Aún recordaba su llegada a la capital con total nitidez. Para sus ojos habituados a los modestos horizontes de Sansueña, las construcciones de cuatro y cinco plantas de Madrid, las avenidas largas como noches en vela, el estruendo de carretones, aguadores, quincalleros, soldados de permiso, criadas con cofia, las tiendas que vendían objetos estrambóticos para vestirse o lustrar los zapatos, los parques poblados de títeres, los palacios y los museos valían tanto como una indigestión: su cerebro atragantado no podía asimilar tanto estímulo, tanta novedad, tanto desafío a la monotonía y el tedio de su pueblo natal. Y cuando alcanzó el umbral de la redacción de El Planeta, el altar que había motivado todo aquel peregrinaje, la cosa fue mucho peor; la visión de aquellas columnas y de aquel recibidor le colocó en un estado próximo al colapso. Por entonces ocupaba un cuarto en una pensión de la calle Santa Isabel, cerca de la Facultad de Medicina, y escribía cartas diarias a mamá en que le detallaba sus progresos en el ruedo universitario y cómo había encontrado a algunos camaradas que podían serle de ayuda en su ascenso hacia el mundo de los despachos. Pero los únicos despachos que conocía, de lejos, desde la acera opuesta, eran los de los redactores de El Planeta; frente a su fachada pasaba horas y horas un día y otro, sin reparar en la comezón del frío invernal, la fatiga o el aburrimiento, igual que el perro que aguarda el regreso de su dueño en un anuncio.
No sabía qué pretendía, si esperaba algo, si confiaba en que su constante imaginaria podía reportarle algún beneficio. Simplemente estaba embrujado por el portal, y miraba bobamente el orbe de bronce sobre el que se desplegaba el letrero dorado con el gesto que suelen emplear los ayudantes de los hipnotizadores de circo. Miraba sin cesar. Miraba cómo se abría la cortina metálica al inicio de la jornada, comiscando rápidamente un bocadillo desde la cantina de enfrente; miraba entrar a los trabajadores, a los linotipistas, a los impresores, a los redactores, a los directores de sección, a las secretarias, a los conserjes; miraba ir y venir al recadero, un chico de rodillas como avellanas que sobrepasaba sin esfuerzo a los caballos de los fiacres; miraba el relampagueo de la puerta giratoria sobre la penumbra del zaguán y no cesaba de maravillarse, imposibilitado para hacer nada más, para marcharse de allí y proseguir su vida en otra parte.
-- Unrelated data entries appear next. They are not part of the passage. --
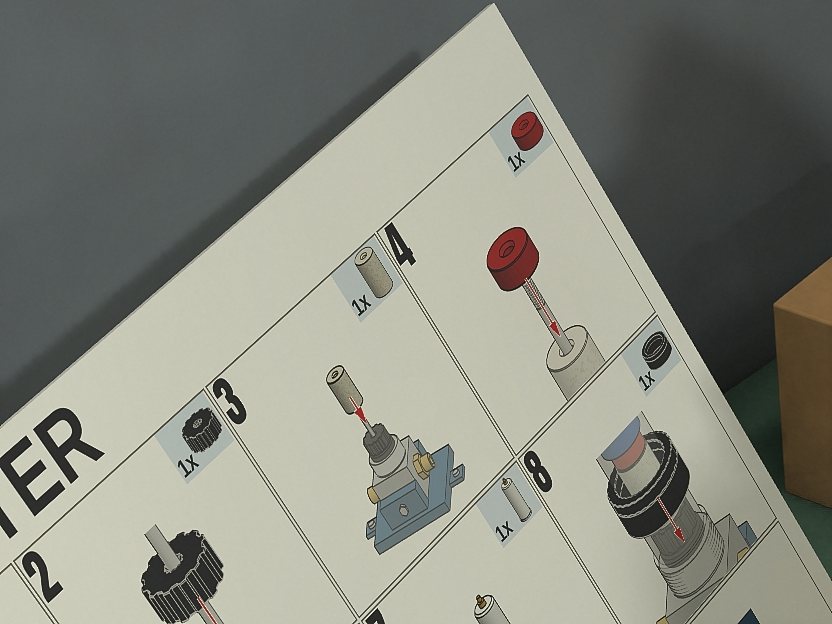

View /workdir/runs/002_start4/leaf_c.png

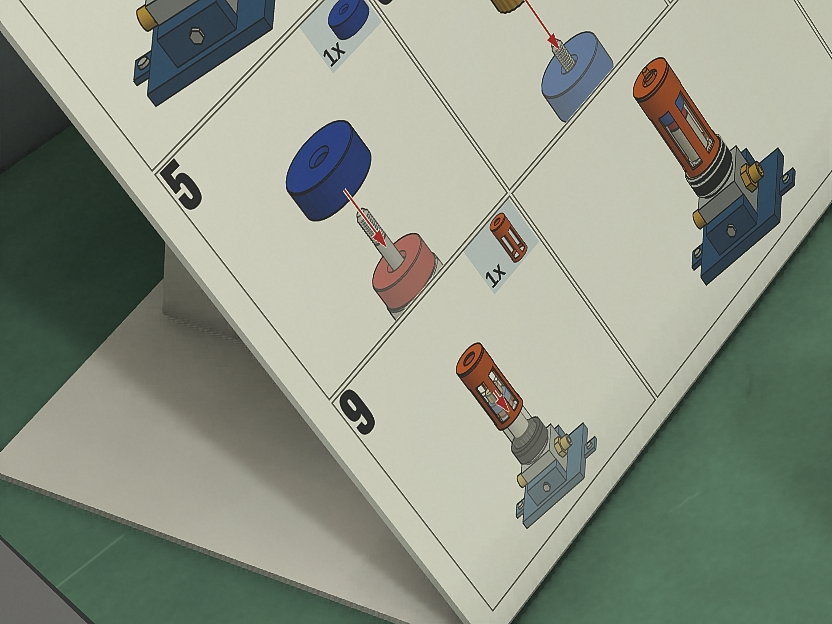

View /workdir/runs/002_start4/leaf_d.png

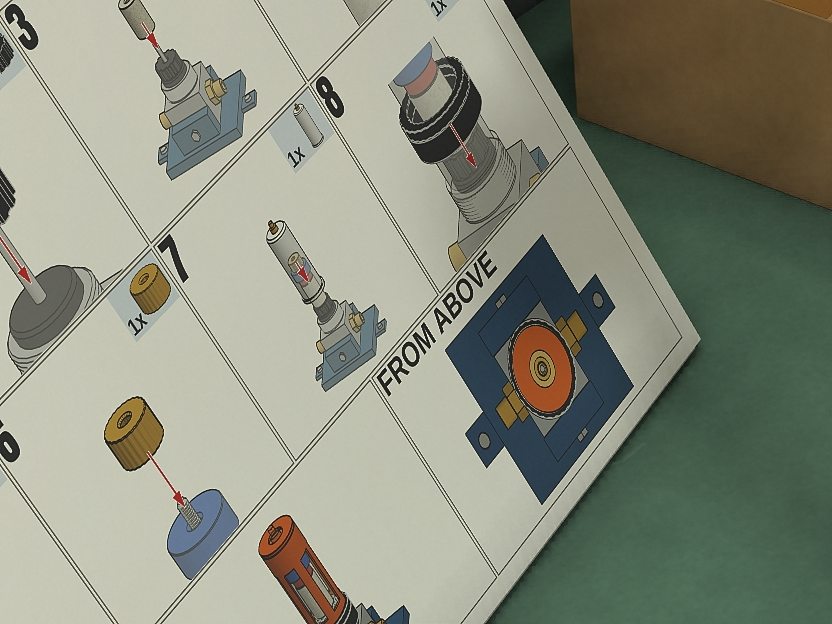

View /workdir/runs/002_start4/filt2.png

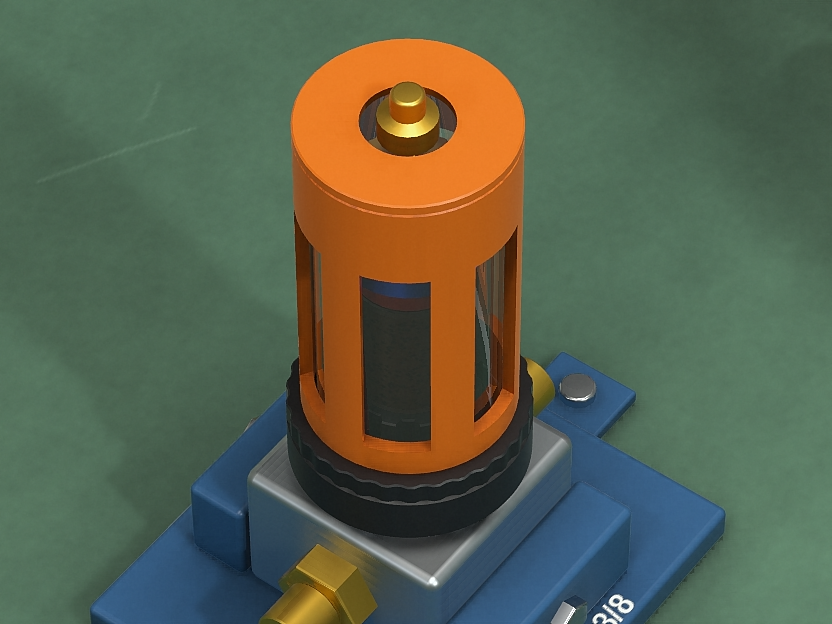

Sin embargo, había alguien a quien no veía. Un día se atrevió a aproximarse al conserje de la entrada, un individuo de piel de cereza estrangulado en el interior de un uniforme con alamares, y le preguntó:
—Dígame, ¿no trabaja aquí el gran Homero Lobo?
El conserje se las dio de importante atusándose los bigotes con ademán de sostener un pincel.
—El señor Lobo no necesita venir a la redacción —reveló—. Escribe sus crónicas en casa y el recadero las trae hasta aquí, para imprimir.
—Ajá. ¿Y dónde se encuentra su casa?
El pincel marcó artísticamente un trazo bajo la nariz del conserje.
—No puedo darle esa información, jovencito —dijo—. ¿Es para eso para lo que lleva usted esperando al raso desde hace dos semanas? Podría haberse ahorrado el trabajo preguntando simplemente. El señor Lobo es muy celoso de su intimidad. Debe protegerse. Ha realizado reportajes muy comprometidos y prefiere la discreción.
Pero Arce no cejó. Contaba solo con el gabán que había pertenecido a su padre, que ya comenzaba a serle desleal a la altura de las mangas y los codos, y aunque el invierno comenzaba a convertir el aire en un cristal roto que arañaba los pulmones, no se movió de su puesto de vigilancia, o de castigo. Observó que el recadero, el chico de las rodillas desnudas, salía de la redacción a cosa de las seis y cuarto de la tarde y que regresaba una hora después con un revelador fajo de manuscritos en una carpeta. Le siguió. No fue tarea fácil, sobre todo porque tenía las articulaciones atrofiadas después de tanto imitar a las estatuas delante de la fachada: el chico corría endiabladamente y puso varias veces el corazón de Arce al filo del estallido. En su persecución, esquivando tranvías, coches de punto, niñeras con carritos y golfos que haraganeaban frente a los patios, atravesó la Puerta del Sol, remontó la calle Mayor y giró frente al Palacio Real por Segovia. El Paseo de Melancólicos se extendía ante la vía del tren y el ajedrez de huertos que descendía hacia el Manzanares. El chico se detuvo por fin en un edificio de cuatro plantas, desde la superior de las cuales una ventana teñía la acera de color amarillo. Esperó: ya era todo un especialista en eso. A los pocos minutos, el chico abandonó de nuevo el portal y regresó calle arriba. Arce reunió aplomo, se subió las solapas del gabán y penetró en el vestíbulo.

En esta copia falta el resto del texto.